Street food here is distinctive… delectable ‘melt in the mouth’ Ceaser Toast of Laxmi Tea House, just behind Chowk Thana near the temple and ‘Mallaiyyo’ a winter delicacy available for just two cold morning hours. Discovering local life with Ashoo made this gastronomical journey delightful, as we gorged on white butter toasts roasted in a sizzling tandoor which doubled up as a heater for hungry souls in the winter chill. Fashionable Keto and Atkin diets need to be left behind in your flamboyant flats, when you hit the desi streets of Kashi.

The last evening took us back to the Ganges …this time we chose a heritage property ‘Guleria Kothi’, tastefully refurbished to suit the well-heeled wayfarers from other shores, with no other entrance to it except from the river by boat.
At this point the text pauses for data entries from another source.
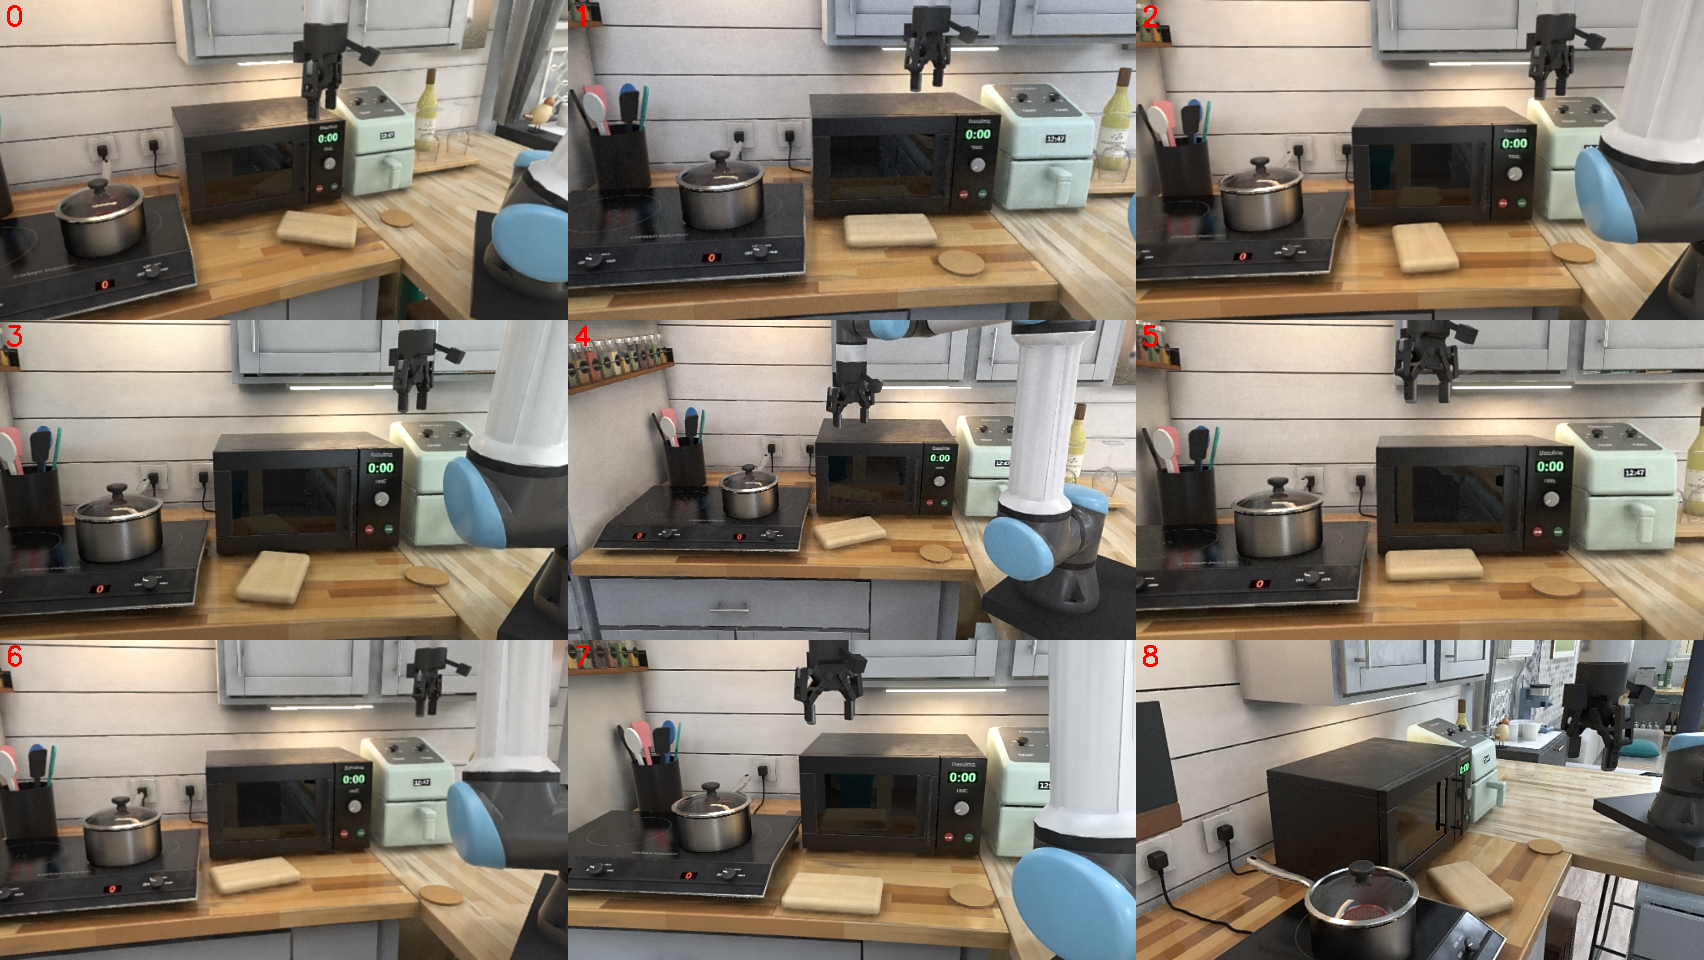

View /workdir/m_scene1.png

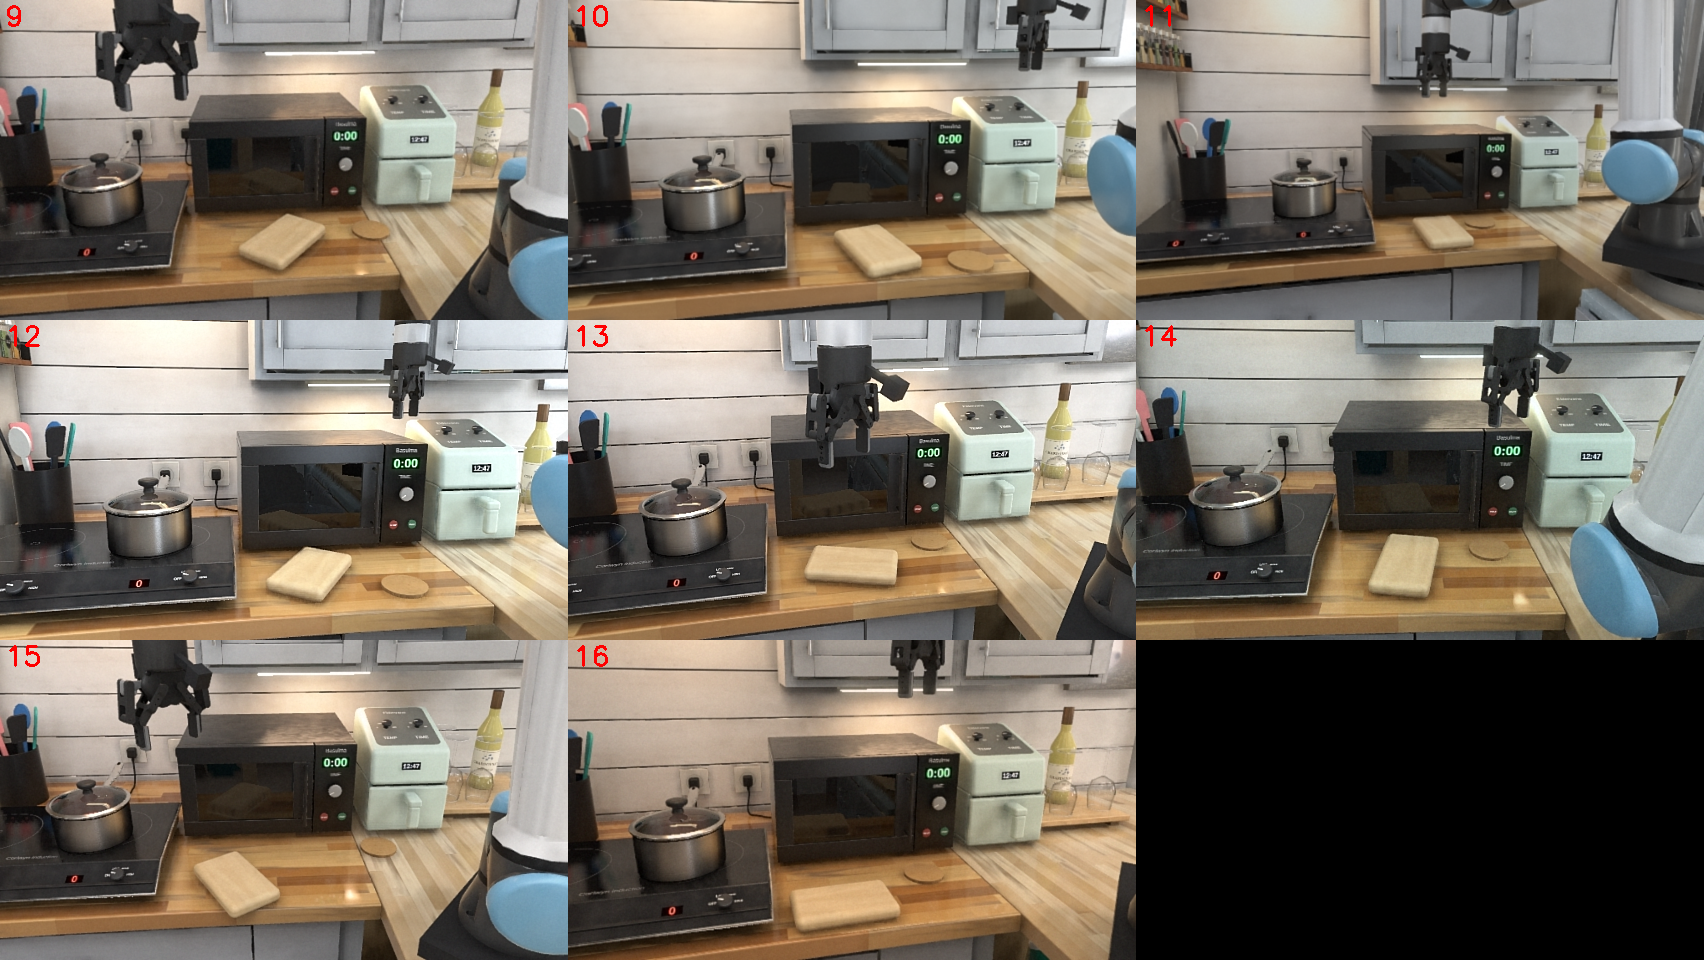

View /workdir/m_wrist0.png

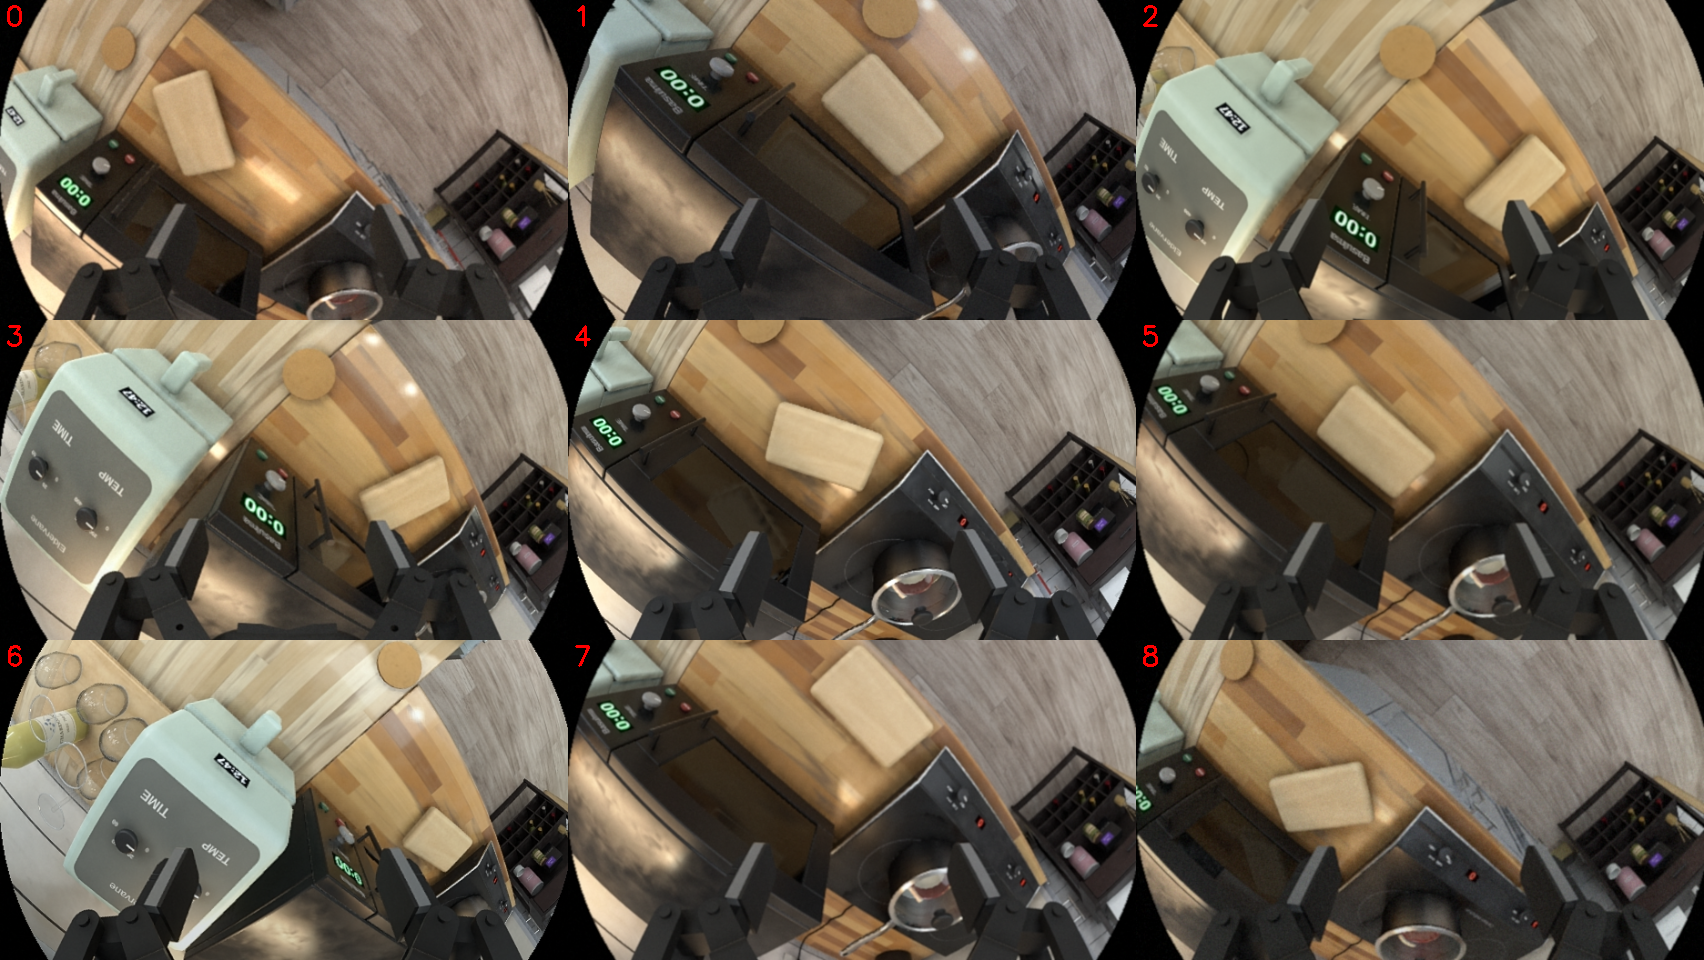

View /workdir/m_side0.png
Immersing in the evening we took in the grandeur of the ghats with the gleam of secret lights coming up in niches and crevices everywhere as dusk fell, the sweeping view revealing a Ganesh Ghat of Maharashtra cheek by jowl with the Kothi!

It said ‘Peshwas in 1807 AD’. Once more Vijay brought to the fore the Maratha history and we talked about how Peshwas were banished from Shaniwar Wada in Pune to UP’s Bithoor, after the Anglo-Maratha war of the late 1700s…. Attracted enough to abandon my coffee, I walked towards this enigma and found an ancient staircase of worn-out, shining stone going up to a mysterious nowhere. As if on a string tugging at my heart, I walked up to find a locked entrance and called out the filmy, “Koi hai?”

Rapid footsteps and the door was opened by a priest partially blocking a Ganesh idol behind him, moving away to expose it as made of radiant coral-catching the sunset on the river, and casting a sombre orange reflection inside. The walls had portraits of generations of Peshwas. The triumph of history is tracing the roots – ancient and alive – of our present condition in the world. The triumph of self-understanding is tracing the roots of the influences that make us who we are … I grew up being told that my ancestors were priests in the Peshwa reign….

Language binds you more than religion, so we spontaneously broke into Marathi. When I looked out at the Ganges from this space of my cultural roots, I felt I had been here long before.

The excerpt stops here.